One thing I’m enjoying about my adventure with colonial recipes is facing new challenges and new ways of cooking. This week’s recipe is for roasted chicken, something I do not do often. Turkey, yes. Chicken, not so much. So it was good to brush up on my chicken roasting skills! But not without a few hiccups. Let’s look at what Mrs. Glasse would have us do and then I’ll share what I did and didn’t agree with.
To roast a Fowl with Chesnuts
First take some chesnuts, roast them very carefully, so as not to burn them, take off the skin, and peel them, take about a dozen of them cut small, and bruise them in a mortar; par-boil the liver of the fowl, bruise it, cut about a quarter of a pound of ham or bacon, and pound it; them all together, with a good deal of parsley chopped small, a little sweet herbs, some mace, pepper, salt, and nutmeg; mix these together, and put into your fowl, and roast it. The best way of doing it is to tie the neck, and hang it up by the legs to roast with a string and baste it with butter. For sauce take the rest of the chesnuts peeled and skinned, put them into some good gravy, with a little white wine and thicken it with a piece of butter rolled in flour; then take up your fowl, lay it in the dish, and pour in the sauce. Garnish with lemon.
The very first hiccup was the chestnuts. In my area they are hard to find and when you do they are expensive. So I needed a substitute. A quick online search yielded the information I needed to make an informed choice, based on taste and texture. So I used almonds, which I had on hand and are also good for us.
My roasting chicken did not come with all of its parts, so I didn’t have nor want to use the liver. You may decide you’d like to have the liver in your stuffing, and that’s fine! My stuffing probably ended up a little skimpier than intended, but the flavors were there nonetheless.
Again, I omitted the mace and substituted nutmeg with ground ginger. I like the lighter flavor of the ginger even as it lends a slight bite to the taste of the chicken.
The other change I made was to add a bit of seasoning to the butter I used for basting the chicken. I use some form of garlic in almost everything I cook, so it was natural to add some garlic powder and Italian seasoning (which is mostly herbs) to the butter to brush over the chicken before popping it into the oven.
Here’s what I ended up with…
Betty’s Roasted Chicken with Almonds
1 whole, fresh roasting chicken
¼ cup fresh almonds, toasted and ground
2 slices bacon, cut into small pieces
¼ cup parsley
¼ cup Italian seasoning
½ Tablespoon Ginger, ground
2 T melted butter
Italian seasoning and garlic powder to taste
¼ cup gravy
2 oz. white winte
1 T butter rolled in flour
1 lemon, cut up for garnish
Preheat oven to 350°F.
Place chicken in shallow roasting pan.
Toast and grind the almonds.
In a medium size bowl, combine bacon, half of ground nuts, parsley, Italian seasoning, pepper, and ginger. Put mixture into breast cavity of the chicken.

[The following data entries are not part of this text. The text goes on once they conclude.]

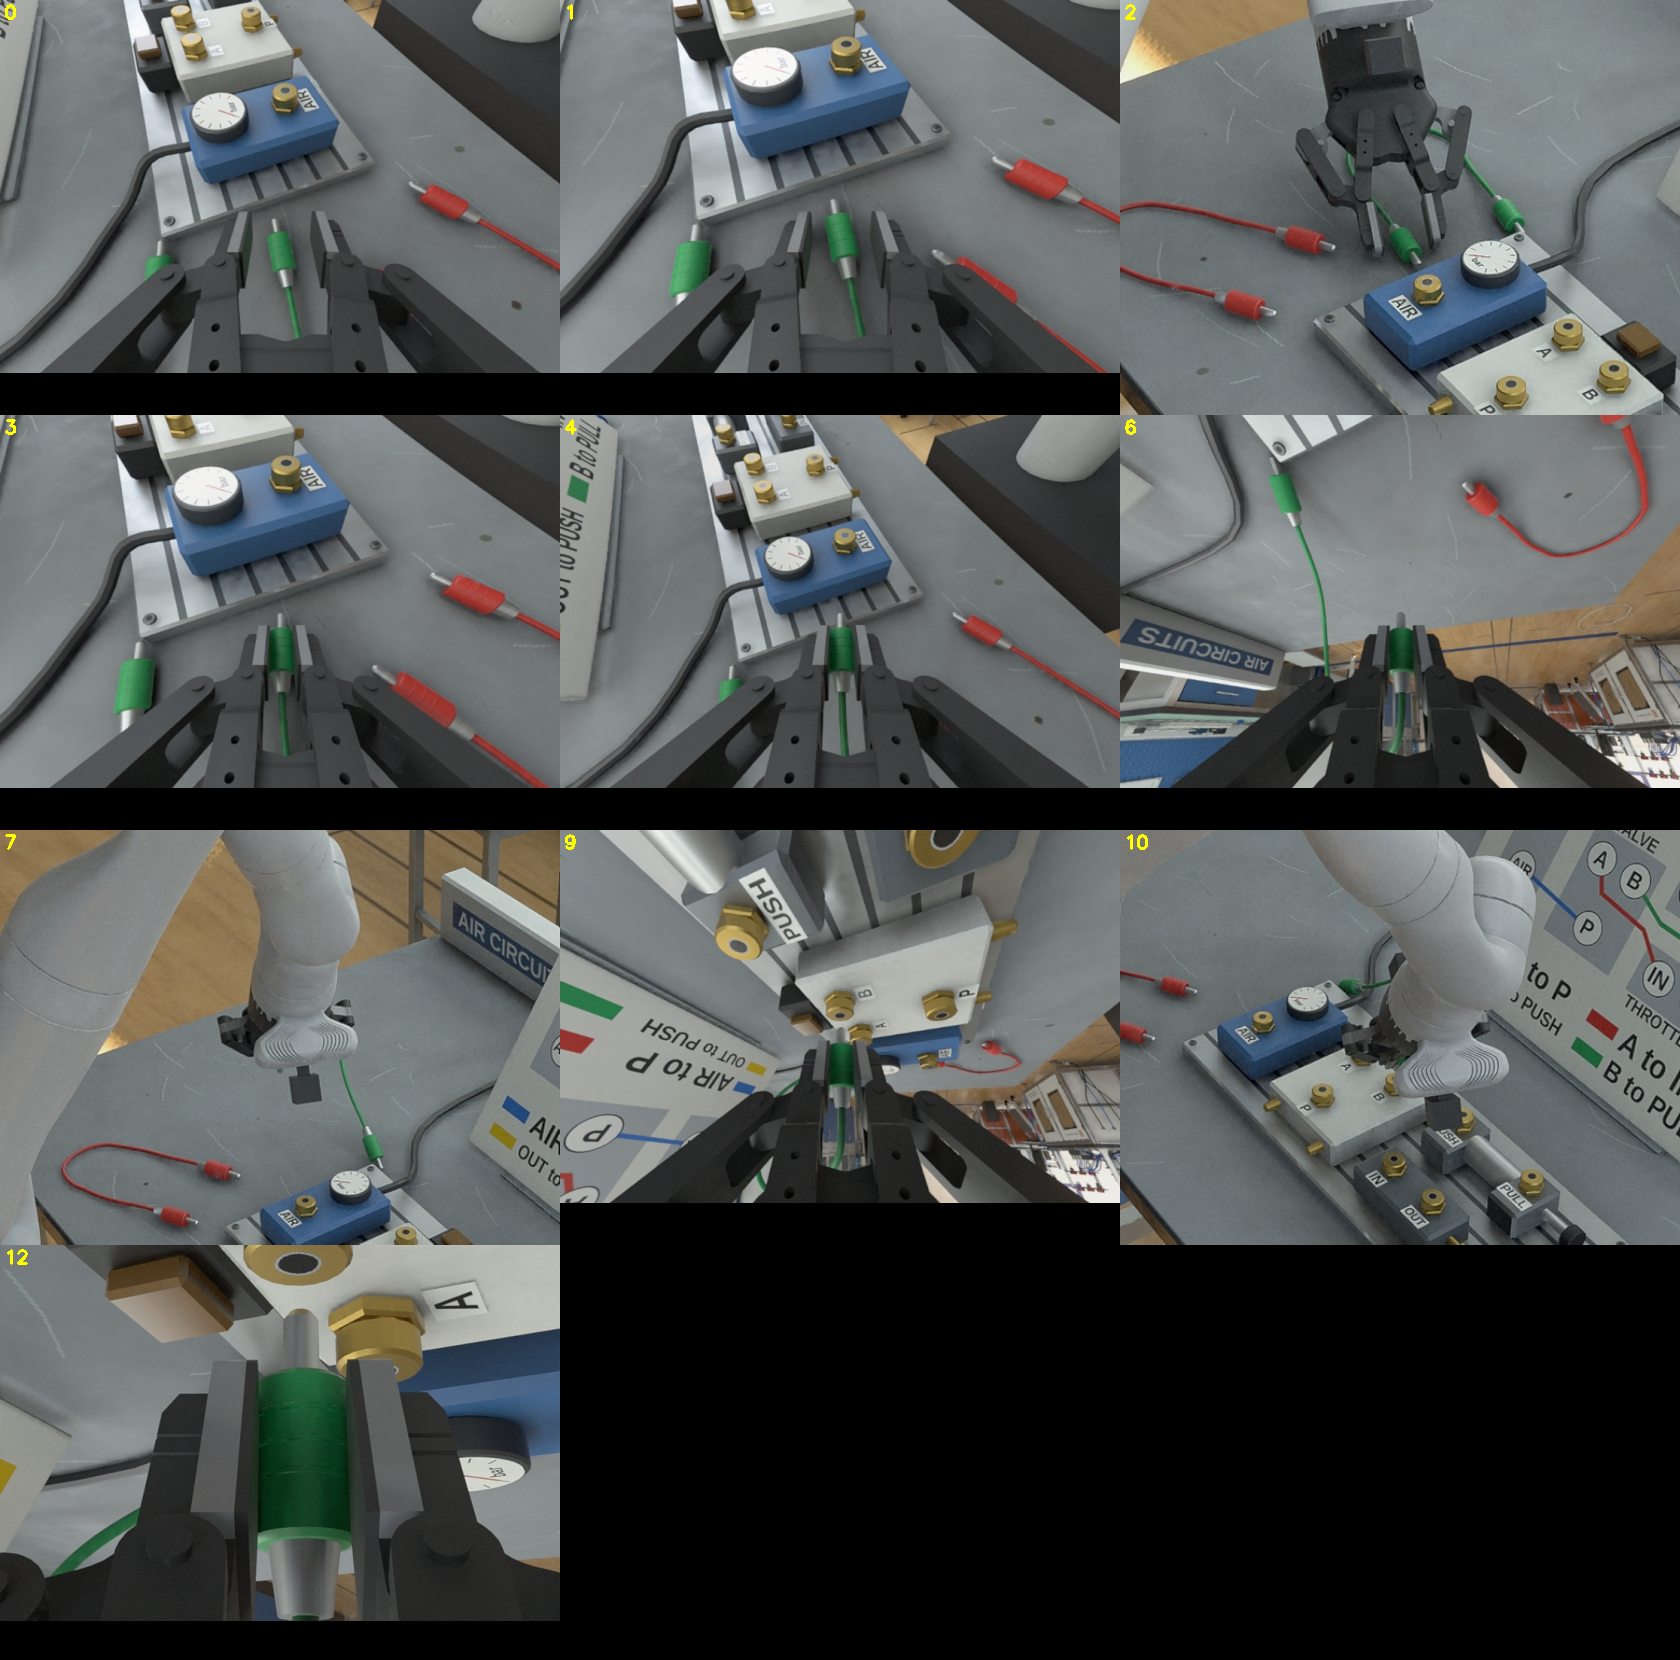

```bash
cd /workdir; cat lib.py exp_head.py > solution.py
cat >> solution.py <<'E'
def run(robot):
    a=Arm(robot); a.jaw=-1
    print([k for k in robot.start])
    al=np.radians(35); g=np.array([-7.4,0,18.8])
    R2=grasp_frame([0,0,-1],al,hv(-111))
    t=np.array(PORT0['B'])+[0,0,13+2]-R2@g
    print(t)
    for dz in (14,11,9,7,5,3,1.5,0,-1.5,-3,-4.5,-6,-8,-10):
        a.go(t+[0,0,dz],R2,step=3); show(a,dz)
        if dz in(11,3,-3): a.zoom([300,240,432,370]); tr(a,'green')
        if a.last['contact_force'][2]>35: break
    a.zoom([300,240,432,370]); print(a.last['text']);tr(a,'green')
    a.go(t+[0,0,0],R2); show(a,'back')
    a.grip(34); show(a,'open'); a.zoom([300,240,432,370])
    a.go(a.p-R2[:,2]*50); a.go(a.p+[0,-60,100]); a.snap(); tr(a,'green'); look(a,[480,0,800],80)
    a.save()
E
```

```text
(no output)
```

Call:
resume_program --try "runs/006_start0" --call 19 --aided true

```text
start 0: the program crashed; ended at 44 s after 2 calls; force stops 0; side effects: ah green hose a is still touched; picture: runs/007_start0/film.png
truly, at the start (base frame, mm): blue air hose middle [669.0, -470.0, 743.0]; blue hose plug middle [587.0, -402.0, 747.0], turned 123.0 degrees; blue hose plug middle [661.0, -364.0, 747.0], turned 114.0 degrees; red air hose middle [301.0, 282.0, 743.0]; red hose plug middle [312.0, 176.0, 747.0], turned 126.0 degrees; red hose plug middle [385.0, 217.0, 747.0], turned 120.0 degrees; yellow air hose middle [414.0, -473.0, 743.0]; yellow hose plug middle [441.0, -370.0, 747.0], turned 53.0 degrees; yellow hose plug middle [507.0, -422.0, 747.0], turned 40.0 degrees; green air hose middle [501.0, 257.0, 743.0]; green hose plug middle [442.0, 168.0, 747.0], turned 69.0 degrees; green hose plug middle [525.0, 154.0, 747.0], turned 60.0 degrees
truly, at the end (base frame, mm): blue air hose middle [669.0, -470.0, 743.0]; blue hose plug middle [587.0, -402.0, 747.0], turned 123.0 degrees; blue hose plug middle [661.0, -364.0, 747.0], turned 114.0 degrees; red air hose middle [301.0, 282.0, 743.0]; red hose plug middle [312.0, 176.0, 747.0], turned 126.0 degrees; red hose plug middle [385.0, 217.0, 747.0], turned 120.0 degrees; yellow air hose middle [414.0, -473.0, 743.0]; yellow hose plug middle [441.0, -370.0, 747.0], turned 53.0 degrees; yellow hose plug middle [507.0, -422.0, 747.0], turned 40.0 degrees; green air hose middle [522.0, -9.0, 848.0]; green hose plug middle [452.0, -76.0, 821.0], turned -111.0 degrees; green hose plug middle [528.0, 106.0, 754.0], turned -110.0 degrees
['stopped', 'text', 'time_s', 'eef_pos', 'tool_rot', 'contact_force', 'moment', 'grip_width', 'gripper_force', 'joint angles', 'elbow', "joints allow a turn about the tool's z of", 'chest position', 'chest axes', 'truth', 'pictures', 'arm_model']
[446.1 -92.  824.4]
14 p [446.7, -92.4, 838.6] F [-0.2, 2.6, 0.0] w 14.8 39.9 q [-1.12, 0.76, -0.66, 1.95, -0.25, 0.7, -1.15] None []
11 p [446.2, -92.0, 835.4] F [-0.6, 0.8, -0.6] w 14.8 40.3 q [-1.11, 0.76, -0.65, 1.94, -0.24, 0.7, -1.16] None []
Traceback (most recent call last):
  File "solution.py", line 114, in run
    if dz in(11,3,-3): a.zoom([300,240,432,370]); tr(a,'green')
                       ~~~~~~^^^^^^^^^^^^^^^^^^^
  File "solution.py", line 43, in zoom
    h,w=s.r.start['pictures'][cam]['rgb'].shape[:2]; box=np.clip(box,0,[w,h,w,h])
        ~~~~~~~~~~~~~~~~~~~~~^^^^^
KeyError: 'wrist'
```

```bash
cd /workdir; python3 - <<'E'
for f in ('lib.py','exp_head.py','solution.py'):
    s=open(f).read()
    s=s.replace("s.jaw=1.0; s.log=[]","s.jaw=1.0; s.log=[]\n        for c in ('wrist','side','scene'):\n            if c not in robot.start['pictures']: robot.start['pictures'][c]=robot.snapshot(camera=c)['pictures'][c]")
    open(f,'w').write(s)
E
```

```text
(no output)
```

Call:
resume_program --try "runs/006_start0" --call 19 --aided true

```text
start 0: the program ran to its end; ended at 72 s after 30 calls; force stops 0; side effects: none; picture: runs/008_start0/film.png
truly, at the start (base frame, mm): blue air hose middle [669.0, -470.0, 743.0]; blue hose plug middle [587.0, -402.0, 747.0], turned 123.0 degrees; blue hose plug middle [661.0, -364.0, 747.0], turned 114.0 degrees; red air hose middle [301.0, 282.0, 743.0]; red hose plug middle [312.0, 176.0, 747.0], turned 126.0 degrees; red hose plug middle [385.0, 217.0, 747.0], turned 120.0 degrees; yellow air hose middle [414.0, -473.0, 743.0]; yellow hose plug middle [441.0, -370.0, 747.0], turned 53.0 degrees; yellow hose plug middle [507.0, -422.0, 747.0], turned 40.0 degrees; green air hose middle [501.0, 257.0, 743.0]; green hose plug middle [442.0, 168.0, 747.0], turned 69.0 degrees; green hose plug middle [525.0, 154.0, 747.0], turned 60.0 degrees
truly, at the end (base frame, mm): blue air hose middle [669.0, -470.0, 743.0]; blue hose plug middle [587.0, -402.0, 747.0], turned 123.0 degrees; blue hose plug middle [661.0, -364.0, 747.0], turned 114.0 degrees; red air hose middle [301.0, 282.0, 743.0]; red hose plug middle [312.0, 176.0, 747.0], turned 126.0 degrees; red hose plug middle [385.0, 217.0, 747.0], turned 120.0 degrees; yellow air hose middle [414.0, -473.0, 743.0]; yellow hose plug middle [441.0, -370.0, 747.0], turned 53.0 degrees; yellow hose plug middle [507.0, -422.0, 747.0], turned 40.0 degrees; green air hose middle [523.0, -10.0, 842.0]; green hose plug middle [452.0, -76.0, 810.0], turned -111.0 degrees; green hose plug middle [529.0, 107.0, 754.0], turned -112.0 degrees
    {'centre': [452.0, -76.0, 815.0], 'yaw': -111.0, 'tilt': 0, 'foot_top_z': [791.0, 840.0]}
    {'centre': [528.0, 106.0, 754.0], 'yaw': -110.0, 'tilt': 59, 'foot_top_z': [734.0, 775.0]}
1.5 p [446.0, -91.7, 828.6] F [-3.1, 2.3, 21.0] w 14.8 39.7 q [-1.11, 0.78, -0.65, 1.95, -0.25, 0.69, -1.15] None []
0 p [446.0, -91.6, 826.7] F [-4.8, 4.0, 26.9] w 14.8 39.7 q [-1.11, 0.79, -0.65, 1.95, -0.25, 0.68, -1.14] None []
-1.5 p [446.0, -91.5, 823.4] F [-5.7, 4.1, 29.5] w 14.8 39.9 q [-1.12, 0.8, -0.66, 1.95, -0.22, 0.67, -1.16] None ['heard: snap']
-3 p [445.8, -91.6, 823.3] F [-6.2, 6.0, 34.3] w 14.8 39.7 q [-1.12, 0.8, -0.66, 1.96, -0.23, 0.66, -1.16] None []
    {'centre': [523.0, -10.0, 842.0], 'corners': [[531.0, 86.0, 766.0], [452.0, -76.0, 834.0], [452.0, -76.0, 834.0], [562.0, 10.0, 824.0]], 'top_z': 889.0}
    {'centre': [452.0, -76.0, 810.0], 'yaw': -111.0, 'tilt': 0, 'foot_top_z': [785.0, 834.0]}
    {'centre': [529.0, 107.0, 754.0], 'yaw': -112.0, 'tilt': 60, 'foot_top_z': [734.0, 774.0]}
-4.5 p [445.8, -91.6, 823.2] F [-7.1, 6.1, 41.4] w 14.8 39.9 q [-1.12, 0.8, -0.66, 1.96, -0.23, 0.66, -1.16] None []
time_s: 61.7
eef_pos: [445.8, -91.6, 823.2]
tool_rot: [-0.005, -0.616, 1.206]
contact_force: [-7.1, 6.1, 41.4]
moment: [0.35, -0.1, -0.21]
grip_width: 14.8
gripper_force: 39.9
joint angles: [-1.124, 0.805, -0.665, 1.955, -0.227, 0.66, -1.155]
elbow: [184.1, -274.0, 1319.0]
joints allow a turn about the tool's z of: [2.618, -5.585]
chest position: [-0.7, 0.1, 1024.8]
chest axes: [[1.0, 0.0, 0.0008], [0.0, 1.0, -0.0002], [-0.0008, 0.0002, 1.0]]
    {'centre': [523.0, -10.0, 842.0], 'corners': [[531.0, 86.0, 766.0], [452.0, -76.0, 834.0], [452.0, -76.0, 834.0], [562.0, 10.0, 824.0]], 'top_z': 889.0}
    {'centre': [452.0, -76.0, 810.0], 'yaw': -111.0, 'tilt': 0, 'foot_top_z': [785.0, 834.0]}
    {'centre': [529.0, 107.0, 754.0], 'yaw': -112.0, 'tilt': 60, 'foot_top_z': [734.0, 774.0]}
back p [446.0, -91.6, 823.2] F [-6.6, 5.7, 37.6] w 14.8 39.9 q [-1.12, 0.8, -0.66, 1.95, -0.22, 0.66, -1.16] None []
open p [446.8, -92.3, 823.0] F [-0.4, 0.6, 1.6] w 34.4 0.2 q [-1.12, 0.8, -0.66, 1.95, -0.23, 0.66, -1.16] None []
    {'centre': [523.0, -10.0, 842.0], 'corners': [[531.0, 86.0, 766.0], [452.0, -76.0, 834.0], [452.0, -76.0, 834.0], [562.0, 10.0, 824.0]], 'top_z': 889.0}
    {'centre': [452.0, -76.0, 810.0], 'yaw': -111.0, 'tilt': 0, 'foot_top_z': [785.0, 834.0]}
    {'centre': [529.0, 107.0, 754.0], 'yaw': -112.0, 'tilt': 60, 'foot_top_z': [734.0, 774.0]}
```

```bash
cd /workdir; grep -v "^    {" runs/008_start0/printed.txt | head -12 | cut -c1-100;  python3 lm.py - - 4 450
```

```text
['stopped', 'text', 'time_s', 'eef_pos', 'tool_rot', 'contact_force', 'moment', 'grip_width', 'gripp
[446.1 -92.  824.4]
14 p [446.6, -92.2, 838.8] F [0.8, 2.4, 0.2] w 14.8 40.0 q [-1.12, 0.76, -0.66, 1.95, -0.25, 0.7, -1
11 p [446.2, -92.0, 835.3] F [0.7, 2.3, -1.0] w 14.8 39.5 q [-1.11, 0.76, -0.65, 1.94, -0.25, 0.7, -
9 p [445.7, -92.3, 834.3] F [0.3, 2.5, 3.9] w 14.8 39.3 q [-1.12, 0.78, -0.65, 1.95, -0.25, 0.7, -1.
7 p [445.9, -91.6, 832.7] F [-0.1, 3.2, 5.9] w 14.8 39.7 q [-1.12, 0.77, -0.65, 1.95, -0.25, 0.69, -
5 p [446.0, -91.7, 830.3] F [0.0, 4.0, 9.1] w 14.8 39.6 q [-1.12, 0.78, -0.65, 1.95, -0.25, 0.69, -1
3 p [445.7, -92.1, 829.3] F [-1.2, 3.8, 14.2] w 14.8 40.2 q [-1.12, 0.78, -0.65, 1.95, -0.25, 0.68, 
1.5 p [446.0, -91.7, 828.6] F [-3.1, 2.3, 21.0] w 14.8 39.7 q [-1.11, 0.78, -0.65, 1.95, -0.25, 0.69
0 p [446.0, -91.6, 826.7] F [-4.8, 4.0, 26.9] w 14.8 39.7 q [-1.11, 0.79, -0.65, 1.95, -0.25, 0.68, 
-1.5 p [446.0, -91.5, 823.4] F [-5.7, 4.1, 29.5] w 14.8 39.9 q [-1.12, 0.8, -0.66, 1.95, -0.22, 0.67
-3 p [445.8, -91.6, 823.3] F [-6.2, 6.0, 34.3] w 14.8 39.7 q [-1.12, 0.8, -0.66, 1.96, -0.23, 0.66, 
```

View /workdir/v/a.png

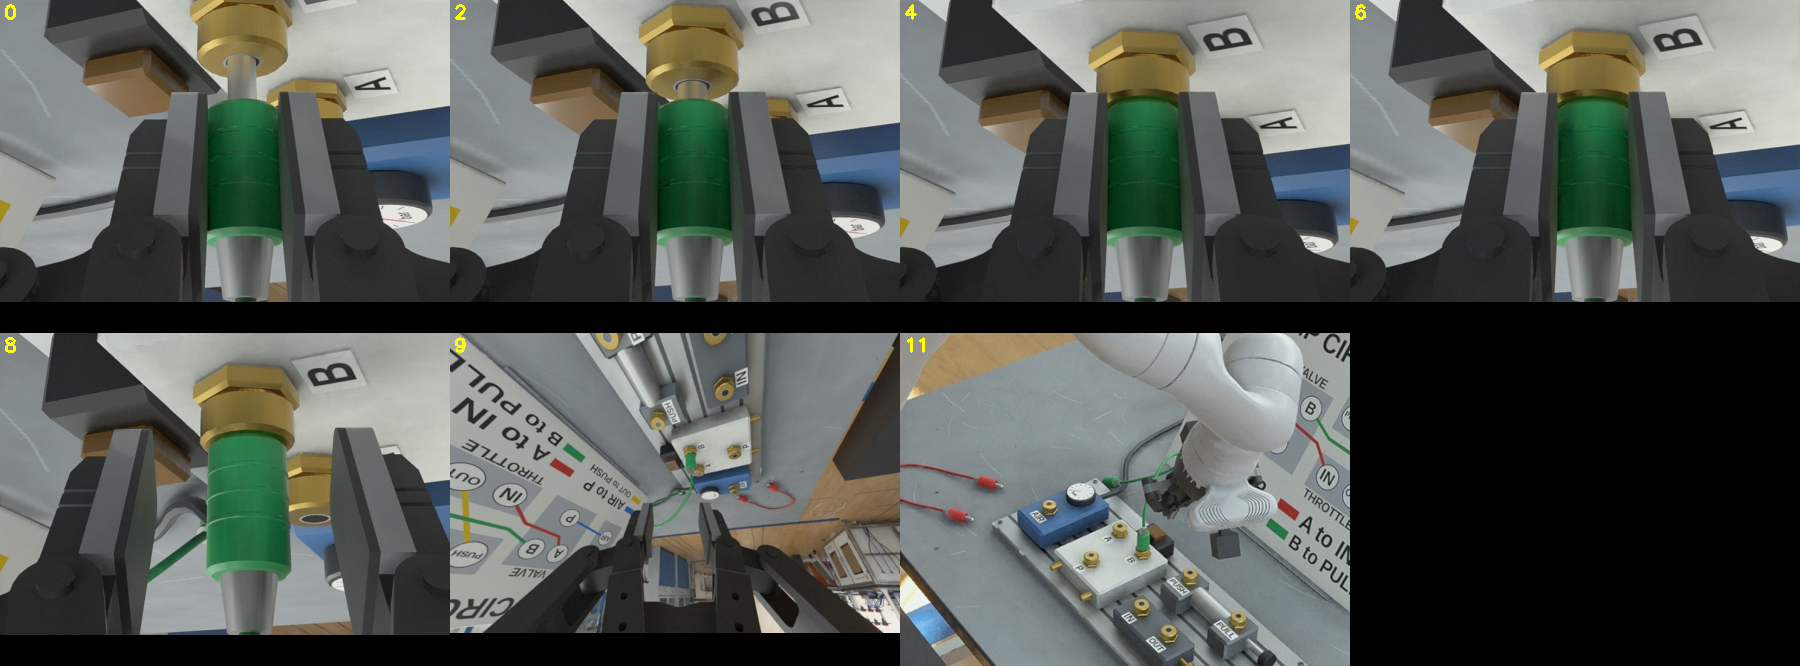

Combine melted butter with Italian seasoning and garlic powder and baste the chicken.
Put chicken in hot oven for 1½ hours or until done.
For the sauce, combine the gravy, wine, remaining nuts, and butter rolled in flour. Heat through until sauce is thickened.
Remove the chicken from the roasting pan and put on a serving dish. Garnish with lemon.
Pour sauce into a gravy boat or other serving dish and serve.
You’ll notice I did not pour the sauce over the chicken. I have two reasons for not following orders… First, the sauce is very rich. Second, I knew my hubby and I wouldn’t eat the entire chicken in one sitting, so reheating the chicken with the sauce would prove challenging. Leaving them separate allowed for us to control how much sauce we put on the chicken once it was on our plates. I liked the chicken roasted in this fashion, but I don’t think I’d do the sauce again.
While the dish looked pretty with the lemon garnish, a better use of the lemon might be to use the juice in the sauce to help cut some of the thick richness. I’m discovering that I’m finding most of the sauces too rich for my taste. I realize my preferences may not be yours, so feel free to play around with the recipes I’m sharing with you. That’s part of the fun of cooking, right? Making it your own?
What do you think about sauces? Fan or not?